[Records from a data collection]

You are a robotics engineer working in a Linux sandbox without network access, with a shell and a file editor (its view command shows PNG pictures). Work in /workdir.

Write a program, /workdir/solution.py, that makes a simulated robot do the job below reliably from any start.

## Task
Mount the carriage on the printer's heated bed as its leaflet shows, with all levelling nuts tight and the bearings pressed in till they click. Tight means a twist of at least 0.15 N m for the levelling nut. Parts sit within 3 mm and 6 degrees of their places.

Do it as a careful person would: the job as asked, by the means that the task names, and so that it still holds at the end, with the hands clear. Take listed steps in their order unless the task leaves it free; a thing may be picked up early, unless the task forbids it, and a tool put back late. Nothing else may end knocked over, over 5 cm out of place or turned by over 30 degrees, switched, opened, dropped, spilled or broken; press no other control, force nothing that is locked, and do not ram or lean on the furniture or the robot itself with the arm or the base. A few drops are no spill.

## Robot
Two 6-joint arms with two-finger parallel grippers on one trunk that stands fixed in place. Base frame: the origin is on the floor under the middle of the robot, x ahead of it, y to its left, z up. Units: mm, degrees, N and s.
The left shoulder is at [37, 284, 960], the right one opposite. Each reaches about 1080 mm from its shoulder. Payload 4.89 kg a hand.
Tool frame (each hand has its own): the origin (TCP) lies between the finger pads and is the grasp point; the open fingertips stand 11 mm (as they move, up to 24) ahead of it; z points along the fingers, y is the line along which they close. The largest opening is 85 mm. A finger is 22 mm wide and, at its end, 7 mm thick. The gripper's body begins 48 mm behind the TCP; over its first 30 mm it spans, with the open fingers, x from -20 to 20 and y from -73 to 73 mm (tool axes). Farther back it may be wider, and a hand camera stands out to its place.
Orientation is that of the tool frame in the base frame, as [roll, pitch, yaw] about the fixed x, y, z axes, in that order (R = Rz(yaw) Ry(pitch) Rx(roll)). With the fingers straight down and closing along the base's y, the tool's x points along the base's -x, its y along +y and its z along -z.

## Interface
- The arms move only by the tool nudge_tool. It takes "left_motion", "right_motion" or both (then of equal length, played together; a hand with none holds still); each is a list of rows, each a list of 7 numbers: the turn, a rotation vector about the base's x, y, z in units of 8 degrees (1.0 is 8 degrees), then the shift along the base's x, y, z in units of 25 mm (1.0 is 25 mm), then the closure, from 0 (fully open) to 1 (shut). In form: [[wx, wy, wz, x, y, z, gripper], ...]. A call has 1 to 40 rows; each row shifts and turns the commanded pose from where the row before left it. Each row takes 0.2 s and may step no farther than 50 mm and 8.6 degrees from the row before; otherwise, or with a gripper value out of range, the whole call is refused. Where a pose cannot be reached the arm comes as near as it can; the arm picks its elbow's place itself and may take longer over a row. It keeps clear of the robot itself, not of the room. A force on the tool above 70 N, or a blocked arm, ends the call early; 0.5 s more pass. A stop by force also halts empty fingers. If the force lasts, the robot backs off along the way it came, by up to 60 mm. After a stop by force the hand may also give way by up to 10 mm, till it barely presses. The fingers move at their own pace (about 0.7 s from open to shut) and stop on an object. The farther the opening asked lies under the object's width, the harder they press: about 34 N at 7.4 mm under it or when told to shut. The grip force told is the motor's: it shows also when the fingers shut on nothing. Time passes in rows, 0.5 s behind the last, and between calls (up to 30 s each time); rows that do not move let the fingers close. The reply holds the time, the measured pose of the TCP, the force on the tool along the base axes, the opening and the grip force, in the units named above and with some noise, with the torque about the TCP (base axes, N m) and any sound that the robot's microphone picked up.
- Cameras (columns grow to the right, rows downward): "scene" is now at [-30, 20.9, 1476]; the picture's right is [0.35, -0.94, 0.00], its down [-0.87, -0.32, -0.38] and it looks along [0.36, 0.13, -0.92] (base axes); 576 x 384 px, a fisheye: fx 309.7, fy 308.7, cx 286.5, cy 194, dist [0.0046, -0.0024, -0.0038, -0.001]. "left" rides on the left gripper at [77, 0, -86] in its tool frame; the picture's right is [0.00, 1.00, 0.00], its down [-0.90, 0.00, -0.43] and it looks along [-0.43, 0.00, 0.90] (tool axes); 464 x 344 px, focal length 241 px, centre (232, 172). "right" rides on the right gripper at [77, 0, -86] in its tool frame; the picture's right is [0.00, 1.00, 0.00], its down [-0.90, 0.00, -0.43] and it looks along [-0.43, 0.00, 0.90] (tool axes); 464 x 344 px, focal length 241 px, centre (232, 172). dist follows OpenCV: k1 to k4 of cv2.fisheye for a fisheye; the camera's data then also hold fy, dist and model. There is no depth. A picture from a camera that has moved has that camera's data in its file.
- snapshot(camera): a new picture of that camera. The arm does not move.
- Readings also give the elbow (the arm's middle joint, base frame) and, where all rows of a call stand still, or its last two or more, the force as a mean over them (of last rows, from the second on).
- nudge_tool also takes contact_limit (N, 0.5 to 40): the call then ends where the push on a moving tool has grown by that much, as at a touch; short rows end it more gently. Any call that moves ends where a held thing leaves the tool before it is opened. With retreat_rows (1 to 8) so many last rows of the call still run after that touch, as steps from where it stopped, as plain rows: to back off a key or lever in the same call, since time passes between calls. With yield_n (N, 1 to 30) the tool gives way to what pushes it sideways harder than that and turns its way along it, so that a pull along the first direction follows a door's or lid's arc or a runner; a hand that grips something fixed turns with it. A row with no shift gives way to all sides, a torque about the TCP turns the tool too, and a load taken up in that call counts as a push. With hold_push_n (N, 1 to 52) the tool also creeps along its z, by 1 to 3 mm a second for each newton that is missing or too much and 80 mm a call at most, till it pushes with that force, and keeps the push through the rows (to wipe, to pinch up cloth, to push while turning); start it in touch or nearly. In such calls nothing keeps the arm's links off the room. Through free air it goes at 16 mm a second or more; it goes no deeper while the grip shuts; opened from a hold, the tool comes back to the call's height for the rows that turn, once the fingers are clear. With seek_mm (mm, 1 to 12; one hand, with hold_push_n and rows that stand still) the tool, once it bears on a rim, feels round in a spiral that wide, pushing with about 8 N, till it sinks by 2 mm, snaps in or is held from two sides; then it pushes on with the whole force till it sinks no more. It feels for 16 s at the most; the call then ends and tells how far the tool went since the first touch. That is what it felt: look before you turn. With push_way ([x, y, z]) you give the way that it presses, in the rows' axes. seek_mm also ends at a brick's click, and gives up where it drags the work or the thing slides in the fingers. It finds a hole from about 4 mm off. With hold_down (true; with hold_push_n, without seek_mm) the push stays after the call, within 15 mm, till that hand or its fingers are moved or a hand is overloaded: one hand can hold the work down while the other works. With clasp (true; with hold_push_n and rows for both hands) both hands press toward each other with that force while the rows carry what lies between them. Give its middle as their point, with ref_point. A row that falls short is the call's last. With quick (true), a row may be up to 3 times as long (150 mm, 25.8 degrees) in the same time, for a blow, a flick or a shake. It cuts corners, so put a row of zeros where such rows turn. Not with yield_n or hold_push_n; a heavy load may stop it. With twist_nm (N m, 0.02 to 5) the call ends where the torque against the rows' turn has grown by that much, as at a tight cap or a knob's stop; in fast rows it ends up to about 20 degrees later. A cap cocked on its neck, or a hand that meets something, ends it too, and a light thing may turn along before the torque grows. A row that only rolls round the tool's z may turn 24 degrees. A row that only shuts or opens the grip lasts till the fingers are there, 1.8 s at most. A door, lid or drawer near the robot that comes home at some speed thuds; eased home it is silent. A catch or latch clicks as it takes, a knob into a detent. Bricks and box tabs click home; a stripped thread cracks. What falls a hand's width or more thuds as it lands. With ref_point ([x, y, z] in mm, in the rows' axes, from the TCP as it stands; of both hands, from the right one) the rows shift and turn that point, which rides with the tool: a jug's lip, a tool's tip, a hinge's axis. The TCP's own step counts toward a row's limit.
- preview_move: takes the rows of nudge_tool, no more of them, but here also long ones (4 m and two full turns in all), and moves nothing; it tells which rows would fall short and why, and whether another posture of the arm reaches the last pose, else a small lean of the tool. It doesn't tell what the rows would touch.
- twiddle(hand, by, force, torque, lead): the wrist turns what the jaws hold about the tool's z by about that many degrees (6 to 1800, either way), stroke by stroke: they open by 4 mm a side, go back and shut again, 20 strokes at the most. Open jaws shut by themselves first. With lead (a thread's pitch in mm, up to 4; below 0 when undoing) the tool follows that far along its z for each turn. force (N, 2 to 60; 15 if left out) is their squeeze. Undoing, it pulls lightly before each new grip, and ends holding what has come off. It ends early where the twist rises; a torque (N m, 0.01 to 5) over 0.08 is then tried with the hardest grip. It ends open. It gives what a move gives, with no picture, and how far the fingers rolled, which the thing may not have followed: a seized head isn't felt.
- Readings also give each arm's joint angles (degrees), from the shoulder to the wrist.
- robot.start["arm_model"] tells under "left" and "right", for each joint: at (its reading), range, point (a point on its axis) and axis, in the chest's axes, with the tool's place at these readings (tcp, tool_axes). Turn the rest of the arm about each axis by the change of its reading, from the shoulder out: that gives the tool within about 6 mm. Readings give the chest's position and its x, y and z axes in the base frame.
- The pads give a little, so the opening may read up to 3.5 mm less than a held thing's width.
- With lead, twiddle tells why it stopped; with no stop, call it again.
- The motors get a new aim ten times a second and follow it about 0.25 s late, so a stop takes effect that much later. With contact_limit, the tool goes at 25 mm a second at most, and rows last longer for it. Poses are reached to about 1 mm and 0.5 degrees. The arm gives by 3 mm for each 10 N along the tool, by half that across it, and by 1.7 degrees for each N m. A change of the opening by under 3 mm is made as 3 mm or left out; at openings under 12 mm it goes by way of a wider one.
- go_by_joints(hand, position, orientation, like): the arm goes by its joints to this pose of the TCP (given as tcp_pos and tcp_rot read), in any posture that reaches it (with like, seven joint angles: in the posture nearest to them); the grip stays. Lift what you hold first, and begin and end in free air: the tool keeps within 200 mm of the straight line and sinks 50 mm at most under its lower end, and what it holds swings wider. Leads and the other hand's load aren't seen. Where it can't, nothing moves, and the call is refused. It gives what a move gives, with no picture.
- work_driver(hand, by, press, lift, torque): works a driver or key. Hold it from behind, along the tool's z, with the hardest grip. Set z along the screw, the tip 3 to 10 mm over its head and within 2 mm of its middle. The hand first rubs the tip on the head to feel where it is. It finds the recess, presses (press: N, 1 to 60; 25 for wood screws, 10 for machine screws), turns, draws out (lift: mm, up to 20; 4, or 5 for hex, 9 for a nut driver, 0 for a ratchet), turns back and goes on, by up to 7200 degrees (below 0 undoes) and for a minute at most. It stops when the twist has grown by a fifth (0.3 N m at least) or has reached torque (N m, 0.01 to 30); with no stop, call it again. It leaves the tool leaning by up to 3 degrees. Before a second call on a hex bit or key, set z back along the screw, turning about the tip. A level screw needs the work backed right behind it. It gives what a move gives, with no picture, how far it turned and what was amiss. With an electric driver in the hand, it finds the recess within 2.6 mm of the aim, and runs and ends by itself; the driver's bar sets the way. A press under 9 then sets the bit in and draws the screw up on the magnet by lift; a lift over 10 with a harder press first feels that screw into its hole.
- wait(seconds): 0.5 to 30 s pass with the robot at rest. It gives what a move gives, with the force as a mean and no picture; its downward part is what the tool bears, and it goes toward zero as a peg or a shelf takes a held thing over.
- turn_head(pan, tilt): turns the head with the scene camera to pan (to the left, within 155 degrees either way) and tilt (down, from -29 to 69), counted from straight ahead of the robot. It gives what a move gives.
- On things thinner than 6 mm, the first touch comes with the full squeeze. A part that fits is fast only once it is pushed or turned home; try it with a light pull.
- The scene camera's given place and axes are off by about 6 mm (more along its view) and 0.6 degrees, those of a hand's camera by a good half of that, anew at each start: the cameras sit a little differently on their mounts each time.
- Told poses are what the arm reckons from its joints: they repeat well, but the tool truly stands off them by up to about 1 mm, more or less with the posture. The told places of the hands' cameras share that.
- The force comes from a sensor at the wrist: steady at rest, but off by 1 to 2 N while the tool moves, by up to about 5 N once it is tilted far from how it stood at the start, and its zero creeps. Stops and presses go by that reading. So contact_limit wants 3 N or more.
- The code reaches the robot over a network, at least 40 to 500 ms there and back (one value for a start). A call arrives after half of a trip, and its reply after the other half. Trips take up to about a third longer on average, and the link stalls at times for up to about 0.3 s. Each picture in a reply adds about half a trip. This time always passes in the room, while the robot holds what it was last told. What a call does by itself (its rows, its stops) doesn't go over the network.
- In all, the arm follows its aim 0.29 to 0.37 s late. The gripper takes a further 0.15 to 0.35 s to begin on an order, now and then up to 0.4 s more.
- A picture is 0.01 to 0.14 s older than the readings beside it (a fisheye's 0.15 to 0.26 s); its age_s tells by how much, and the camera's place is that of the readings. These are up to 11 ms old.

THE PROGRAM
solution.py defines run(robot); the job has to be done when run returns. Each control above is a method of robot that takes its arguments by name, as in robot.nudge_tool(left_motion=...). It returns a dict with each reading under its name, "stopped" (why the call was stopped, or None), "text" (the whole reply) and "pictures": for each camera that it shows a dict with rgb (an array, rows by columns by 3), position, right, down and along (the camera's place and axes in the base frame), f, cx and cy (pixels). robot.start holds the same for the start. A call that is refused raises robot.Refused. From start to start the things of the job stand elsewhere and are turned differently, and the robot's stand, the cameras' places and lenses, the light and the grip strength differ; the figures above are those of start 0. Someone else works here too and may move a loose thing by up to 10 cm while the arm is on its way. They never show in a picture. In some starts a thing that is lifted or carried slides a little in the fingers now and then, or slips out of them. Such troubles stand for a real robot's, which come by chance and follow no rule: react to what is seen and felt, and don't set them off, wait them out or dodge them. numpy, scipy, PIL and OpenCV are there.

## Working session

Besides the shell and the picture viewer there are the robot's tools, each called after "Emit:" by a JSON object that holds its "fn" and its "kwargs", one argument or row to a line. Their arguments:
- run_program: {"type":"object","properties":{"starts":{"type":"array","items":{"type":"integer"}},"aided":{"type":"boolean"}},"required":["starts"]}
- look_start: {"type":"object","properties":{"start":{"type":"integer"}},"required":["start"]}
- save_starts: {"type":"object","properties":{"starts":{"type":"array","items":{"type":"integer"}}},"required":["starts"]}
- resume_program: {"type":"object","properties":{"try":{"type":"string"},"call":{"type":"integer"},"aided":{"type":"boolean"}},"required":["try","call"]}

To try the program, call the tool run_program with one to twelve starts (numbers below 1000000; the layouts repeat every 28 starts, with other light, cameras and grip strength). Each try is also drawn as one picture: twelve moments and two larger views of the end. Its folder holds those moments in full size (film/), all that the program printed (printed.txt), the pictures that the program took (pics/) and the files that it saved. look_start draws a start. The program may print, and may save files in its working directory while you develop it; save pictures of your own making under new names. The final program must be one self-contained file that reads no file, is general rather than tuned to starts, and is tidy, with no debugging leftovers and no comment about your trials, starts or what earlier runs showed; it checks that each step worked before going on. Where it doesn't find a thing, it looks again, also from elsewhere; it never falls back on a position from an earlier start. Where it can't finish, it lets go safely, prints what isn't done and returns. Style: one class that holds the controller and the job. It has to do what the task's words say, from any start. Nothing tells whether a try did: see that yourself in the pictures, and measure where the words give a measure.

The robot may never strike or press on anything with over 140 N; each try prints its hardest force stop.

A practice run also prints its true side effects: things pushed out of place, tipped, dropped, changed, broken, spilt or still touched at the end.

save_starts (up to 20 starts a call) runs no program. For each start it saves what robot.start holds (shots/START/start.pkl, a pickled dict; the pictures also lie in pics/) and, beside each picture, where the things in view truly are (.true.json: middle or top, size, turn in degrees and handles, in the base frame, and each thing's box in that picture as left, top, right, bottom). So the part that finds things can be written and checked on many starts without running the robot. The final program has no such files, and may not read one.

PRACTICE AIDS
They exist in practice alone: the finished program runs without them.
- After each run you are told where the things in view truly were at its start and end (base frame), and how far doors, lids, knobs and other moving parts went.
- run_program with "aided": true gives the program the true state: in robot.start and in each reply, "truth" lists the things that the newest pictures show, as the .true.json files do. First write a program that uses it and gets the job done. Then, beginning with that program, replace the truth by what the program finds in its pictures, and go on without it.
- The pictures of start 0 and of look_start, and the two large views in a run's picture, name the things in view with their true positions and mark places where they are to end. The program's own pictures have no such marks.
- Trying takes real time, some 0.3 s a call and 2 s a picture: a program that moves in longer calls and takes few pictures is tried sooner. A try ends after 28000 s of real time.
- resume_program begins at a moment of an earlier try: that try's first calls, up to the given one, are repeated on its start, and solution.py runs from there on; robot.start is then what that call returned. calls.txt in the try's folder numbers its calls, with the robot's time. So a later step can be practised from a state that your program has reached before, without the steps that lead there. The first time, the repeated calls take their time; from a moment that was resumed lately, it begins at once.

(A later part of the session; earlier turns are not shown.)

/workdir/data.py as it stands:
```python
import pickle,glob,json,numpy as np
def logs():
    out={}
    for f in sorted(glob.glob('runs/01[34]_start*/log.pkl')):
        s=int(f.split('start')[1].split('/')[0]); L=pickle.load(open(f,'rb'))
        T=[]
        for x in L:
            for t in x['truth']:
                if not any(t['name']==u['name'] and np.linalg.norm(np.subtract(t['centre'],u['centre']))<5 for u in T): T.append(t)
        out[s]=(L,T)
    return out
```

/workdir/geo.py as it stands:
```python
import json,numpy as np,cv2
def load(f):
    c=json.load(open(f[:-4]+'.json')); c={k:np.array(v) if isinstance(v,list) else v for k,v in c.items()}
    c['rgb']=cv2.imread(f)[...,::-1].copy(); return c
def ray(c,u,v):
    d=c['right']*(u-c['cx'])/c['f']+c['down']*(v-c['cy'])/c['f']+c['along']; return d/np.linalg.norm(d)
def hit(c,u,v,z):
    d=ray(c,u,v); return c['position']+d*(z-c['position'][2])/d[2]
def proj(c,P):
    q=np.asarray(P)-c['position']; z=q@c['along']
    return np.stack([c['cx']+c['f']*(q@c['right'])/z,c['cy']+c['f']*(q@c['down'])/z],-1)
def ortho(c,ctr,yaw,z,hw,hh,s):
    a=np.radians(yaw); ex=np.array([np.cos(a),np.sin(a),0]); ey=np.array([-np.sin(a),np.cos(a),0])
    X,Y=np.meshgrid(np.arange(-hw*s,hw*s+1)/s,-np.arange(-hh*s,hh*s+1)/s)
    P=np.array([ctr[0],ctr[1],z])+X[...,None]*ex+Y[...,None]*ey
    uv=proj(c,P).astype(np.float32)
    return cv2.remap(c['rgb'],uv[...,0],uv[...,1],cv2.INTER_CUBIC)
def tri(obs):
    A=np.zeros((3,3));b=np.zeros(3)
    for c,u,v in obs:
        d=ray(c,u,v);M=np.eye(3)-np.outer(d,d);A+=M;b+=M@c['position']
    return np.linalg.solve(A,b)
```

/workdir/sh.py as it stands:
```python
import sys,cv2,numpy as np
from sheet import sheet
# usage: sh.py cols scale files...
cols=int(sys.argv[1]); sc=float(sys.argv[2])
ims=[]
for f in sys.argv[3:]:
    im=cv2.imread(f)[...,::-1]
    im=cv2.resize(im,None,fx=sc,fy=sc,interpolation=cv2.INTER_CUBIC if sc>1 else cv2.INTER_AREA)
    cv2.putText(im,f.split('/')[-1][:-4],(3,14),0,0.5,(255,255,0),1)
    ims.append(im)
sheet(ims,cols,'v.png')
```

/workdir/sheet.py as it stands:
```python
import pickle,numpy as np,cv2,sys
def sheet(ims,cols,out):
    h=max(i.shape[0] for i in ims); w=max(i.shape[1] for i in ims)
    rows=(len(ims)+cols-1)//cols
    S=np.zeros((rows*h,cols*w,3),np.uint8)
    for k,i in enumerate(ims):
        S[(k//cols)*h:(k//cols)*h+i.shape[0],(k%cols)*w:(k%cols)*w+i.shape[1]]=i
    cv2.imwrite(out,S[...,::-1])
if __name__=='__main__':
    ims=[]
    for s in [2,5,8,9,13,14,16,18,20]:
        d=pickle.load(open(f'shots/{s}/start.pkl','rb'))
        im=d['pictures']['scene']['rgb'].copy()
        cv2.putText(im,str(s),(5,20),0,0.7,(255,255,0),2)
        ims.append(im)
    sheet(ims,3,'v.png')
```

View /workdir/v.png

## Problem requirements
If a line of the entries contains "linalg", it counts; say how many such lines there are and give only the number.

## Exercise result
3